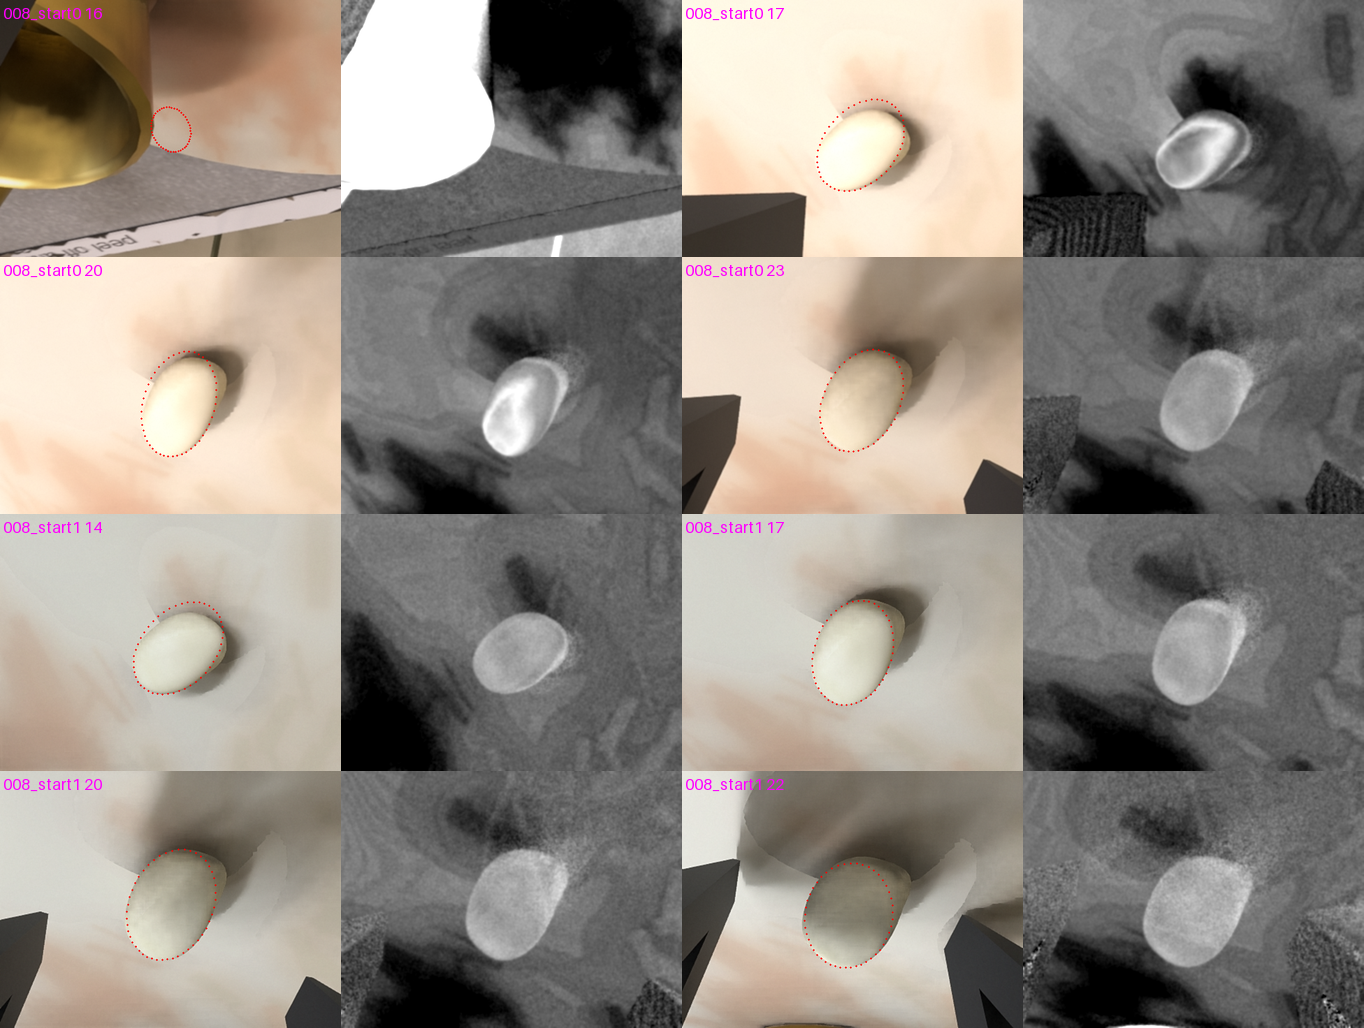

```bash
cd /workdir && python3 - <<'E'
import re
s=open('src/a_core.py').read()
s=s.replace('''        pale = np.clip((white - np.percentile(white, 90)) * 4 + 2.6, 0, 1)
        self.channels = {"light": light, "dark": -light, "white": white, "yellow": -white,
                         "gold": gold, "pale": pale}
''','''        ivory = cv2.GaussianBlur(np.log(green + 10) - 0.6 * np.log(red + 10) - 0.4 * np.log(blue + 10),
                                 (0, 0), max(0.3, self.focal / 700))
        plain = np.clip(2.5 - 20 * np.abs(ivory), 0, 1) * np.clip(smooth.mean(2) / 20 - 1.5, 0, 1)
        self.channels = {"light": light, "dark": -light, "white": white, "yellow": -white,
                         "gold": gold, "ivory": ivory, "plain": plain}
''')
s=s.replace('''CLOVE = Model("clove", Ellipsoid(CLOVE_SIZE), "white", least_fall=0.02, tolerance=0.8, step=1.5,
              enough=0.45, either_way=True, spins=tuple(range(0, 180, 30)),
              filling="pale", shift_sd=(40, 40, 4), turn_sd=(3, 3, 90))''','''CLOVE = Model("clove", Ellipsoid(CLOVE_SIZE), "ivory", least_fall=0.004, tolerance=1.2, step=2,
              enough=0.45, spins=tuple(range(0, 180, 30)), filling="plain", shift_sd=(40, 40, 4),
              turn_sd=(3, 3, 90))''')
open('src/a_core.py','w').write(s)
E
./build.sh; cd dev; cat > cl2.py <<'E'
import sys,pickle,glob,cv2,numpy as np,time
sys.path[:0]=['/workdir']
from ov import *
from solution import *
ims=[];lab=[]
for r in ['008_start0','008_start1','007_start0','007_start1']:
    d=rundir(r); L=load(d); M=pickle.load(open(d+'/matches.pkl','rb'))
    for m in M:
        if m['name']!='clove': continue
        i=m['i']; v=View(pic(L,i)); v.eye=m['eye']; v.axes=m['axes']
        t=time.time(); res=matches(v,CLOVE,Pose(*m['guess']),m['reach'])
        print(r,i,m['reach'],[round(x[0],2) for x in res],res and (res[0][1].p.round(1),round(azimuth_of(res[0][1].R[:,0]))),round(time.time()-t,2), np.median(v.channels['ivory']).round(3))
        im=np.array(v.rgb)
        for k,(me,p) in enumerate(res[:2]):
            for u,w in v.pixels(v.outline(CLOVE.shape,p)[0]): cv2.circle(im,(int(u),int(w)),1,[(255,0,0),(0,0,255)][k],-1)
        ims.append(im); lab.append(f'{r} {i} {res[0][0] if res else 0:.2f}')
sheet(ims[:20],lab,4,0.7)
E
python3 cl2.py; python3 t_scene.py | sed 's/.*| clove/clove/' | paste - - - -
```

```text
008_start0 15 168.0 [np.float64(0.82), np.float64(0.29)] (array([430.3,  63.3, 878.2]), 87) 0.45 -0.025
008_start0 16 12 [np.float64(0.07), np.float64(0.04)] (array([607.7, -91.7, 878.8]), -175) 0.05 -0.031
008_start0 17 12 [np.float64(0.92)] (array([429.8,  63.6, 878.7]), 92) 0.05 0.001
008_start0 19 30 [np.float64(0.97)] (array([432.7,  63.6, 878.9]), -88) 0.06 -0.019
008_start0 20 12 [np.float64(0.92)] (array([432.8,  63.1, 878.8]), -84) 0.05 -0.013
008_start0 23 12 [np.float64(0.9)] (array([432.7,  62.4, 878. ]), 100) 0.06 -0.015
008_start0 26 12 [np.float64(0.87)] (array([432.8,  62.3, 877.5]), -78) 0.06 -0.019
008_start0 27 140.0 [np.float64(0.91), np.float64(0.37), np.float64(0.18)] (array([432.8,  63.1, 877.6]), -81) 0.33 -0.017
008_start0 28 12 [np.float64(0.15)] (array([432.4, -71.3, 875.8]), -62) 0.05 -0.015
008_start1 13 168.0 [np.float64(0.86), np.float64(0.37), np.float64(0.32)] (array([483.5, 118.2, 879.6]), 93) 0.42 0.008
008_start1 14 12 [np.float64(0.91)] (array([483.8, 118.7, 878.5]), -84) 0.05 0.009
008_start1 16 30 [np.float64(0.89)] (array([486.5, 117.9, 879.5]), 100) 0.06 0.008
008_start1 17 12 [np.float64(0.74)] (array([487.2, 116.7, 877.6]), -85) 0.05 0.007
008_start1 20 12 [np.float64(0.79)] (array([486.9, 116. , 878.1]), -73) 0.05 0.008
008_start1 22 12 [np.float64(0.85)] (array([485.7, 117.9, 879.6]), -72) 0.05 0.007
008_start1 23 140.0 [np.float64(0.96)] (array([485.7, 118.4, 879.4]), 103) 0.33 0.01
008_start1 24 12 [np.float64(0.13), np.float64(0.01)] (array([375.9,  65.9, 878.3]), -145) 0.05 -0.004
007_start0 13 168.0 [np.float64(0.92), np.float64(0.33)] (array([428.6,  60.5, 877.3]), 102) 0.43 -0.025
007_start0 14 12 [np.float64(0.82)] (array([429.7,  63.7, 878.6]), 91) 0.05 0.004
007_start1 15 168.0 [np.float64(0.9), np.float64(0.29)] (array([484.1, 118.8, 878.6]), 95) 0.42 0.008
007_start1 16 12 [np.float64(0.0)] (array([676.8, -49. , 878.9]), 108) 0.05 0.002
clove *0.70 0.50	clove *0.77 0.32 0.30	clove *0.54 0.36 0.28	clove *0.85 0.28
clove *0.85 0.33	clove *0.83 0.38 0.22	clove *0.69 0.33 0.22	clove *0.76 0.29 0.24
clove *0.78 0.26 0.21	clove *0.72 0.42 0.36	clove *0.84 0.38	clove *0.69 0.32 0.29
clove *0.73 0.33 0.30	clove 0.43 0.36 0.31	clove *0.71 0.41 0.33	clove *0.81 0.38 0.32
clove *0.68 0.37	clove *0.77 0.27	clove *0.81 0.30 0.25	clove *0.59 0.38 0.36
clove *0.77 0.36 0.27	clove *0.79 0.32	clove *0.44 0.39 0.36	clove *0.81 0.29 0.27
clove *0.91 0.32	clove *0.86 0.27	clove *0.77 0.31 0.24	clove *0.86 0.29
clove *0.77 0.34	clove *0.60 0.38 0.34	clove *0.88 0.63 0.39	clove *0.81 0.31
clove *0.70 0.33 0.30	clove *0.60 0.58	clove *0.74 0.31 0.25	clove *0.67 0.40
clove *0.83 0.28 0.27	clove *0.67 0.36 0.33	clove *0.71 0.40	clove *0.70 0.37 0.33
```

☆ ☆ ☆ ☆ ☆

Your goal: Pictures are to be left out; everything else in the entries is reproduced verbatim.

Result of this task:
```bash
cd /workdir && python3 - <<'E'
import re
s=open('src/a_core.py').read()
s=s.replace('''        pale = np.clip((white - np.percentile(white, 90)) * 4 + 2.6, 0, 1)
        self.channels = {"light": light, "dark": -light, "white": white, "yellow": -white,
                         "gold": gold, "pale": pale}
''','''        ivory = cv2.GaussianBlur(np.log(green + 10) - 0.6 * np.log(red + 10) - 0.4 * np.log(blue + 10),
                                 (0, 0), max(0.3, self.focal / 700))
        plain = np.clip(2.5 - 20 * np.abs(ivory), 0, 1) * np.clip(smooth.mean(2) / 20 - 1.5, 0, 1)
        self.channels = {"light": light, "dark": -light, "white": white, "yellow": -white,
                         "gold": gold, "ivory": ivory, "plain": plain}
''')
s=s.replace('''CLOVE = Model("clove", Ellipsoid(CLOVE_SIZE), "white", least_fall=0.02, tolerance=0.8, step=1.5,
              enough=0.45, either_way=True, spins=tuple(range(0, 180, 30)),
              filling="pale", shift_sd=(40, 40, 4), turn_sd=(3, 3, 90))''','''CLOVE = Model("clove", Ellipsoid(CLOVE_SIZE), "ivory", least_fall=0.004, tolerance=1.2, step=2,
              enough=0.45, spins=tuple(range(0, 180, 30)), filling="plain", shift_sd=(40, 40, 4),
              turn_sd=(3, 3, 90))''')
open('src/a_core.py','w').write(s)
E
./build.sh; cd dev; cat > cl2.py <<'E'
import sys,pickle,glob,cv2,numpy as np,time
sys.path[:0]=['/workdir']
from ov import *
from solution import *
ims=[];lab=[]
for r in ['008_start0','008_start1','007_start0','007_start1']:
    d=rundir(r); L=load(d); M=pickle.load(open(d+'/matches.pkl','rb'))
    for m in M:
        if m['name']!='clove': continue
        i=m['i']; v=View(pic(L,i)); v.eye=m['eye']; v.axes=m['axes']
        t=time.time(); res=matches(v,CLOVE,Pose(*m['guess']),m['reach'])
        print(r,i,m['reach'],[round(x[0],2) for x in res],res and (res[0][1].p.round(1),round(azimuth_of(res[0][1].R[:,0]))),round(time.time()-t,2), np.median(v.channels['ivory']).round(3))
        im=np.array(v.rgb)
        for k,(me,p) in enumerate(res[:2]):
            for u,w in v.pixels(v.outline(CLOVE.shape,p)[0]): cv2.circle(im,(int(u),int(w)),1,[(255,0,0),(0,0,255)][k],-1)
        ims.append(im); lab.append(f'{r} {i} {res[0][0] if res else 0:.2f}')
sheet(ims[:20],lab,4,0.7)
E
python3 cl2.py; python3 t_scene.py | sed 's/.*| clove/clove/' | paste - - - -
```

```text
008_start0 15 168.0 [np.float64(0.82), np.float64(0.29)] (array([430.3,  63.3, 878.2]), 87) 0.45 -0.025
008_start0 16 12 [np.float64(0.07), np.float64(0.04)] (array([607.7, -91.7, 878.8]), -175) 0.05 -0.031
008_start0 17 12 [np.float64(0.92)] (array([429.8,  63.6, 878.7]), 92) 0.05 0.001
008_start0 19 30 [np.float64(0.97)] (array([432.7,  63.6, 878.9]), -88) 0.06 -0.019
008_start0 20 12 [np.float64(0.92)] (array([432.8,  63.1, 878.8]), -84) 0.05 -0.013
008_start0 23 12 [np.float64(0.9)] (array([432.7,  62.4, 878. ]), 100) 0.06 -0.015
008_start0 26 12 [np.float64(0.87)] (array([432.8,  62.3, 877.5]), -78) 0.06 -0.019
008_start0 27 140.0 [np.float64(0.91), np.float64(0.37), np.float64(0.18)] (array([432.8,  63.1, 877.6]), -81) 0.33 -0.017
008_start0 28 12 [np.float64(0.15)] (array([432.4, -71.3, 875.8]), -62) 0.05 -0.015
008_start1 13 168.0 [np.float64(0.86), np.float64(0.37), np.float64(0.32)] (array([483.5, 118.2, 879.6]), 93) 0.42 0.008
008_start1 14 12 [np.float64(0.91)] (array([483.8, 118.7, 878.5]), -84) 0.05 0.009
008_start1 16 30 [np.float64(0.89)] (array([486.5, 117.9, 879.5]), 100) 0.06 0.008
008_start1 17 12 [np.float64(0.74)] (array([487.2, 116.7, 877.6]), -85) 0.05 0.007
008_start1 20 12 [np.float64(0.79)] (array([486.9, 116. , 878.1]), -73) 0.05 0.008
008_start1 22 12 [np.float64(0.85)] (array([485.7, 117.9, 879.6]), -72) 0.05 0.007
008_start1 23 140.0 [np.float64(0.96)] (array([485.7, 118.4, 879.4]), 103) 0.33 0.01
008_start1 24 12 [np.float64(0.13), np.float64(0.01)] (array([375.9,  65.9, 878.3]), -145) 0.05 -0.004
007_start0 13 168.0 [np.float64(0.92), np.float64(0.33)] (array([428.6,  60.5, 877.3]), 102) 0.43 -0.025
007_start0 14 12 [np.float64(0.82)] (array([429.7,  63.7, 878.6]), 91) 0.05 0.004
007_start1 15 168.0 [np.float64(0.9), np.float64(0.29)] (array([484.1, 118.8, 878.6]), 95) 0.42 0.008
007_start1 16 12 [np.float64(0.0)] (array([676.8, -49. , 878.9]), 108) 0.05 0.002
clove *0.70 0.50	clove *0.77 0.32 0.30	clove *0.54 0.36 0.28	clove *0.85 0.28
clove *0.85 0.33	clove *0.83 0.38 0.22	clove *0.69 0.33 0.22	clove *0.76 0.29 0.24
clove *0.78 0.26 0.21	clove *0.72 0.42 0.36	clove *0.84 0.38	clove *0.69 0.32 0.29
clove *0.73 0.33 0.30	clove 0.43 0.36 0.31	clove *0.71 0.41 0.33	clove *0.81 0.38 0.32
clove *0.68 0.37	clove *0.77 0.27	clove *0.81 0.30 0.25	clove *0.59 0.38 0.36
clove *0.77 0.36 0.27	clove *0.79 0.32	clove *0.44 0.39 0.36	clove *0.81 0.29 0.27
clove *0.91 0.32	clove *0.86 0.27	clove *0.77 0.31 0.24	clove *0.86 0.29
clove *0.77 0.34	clove *0.60 0.38 0.34	clove *0.88 0.63 0.39	clove *0.81 0.31
clove *0.70 0.33 0.30	clove *0.60 0.58	clove *0.74 0.31 0.25	clove *0.67 0.40
clove *0.83 0.28 0.27	clove *0.67 0.36 0.33	clove *0.71 0.40	clove *0.70 0.37 0.33
```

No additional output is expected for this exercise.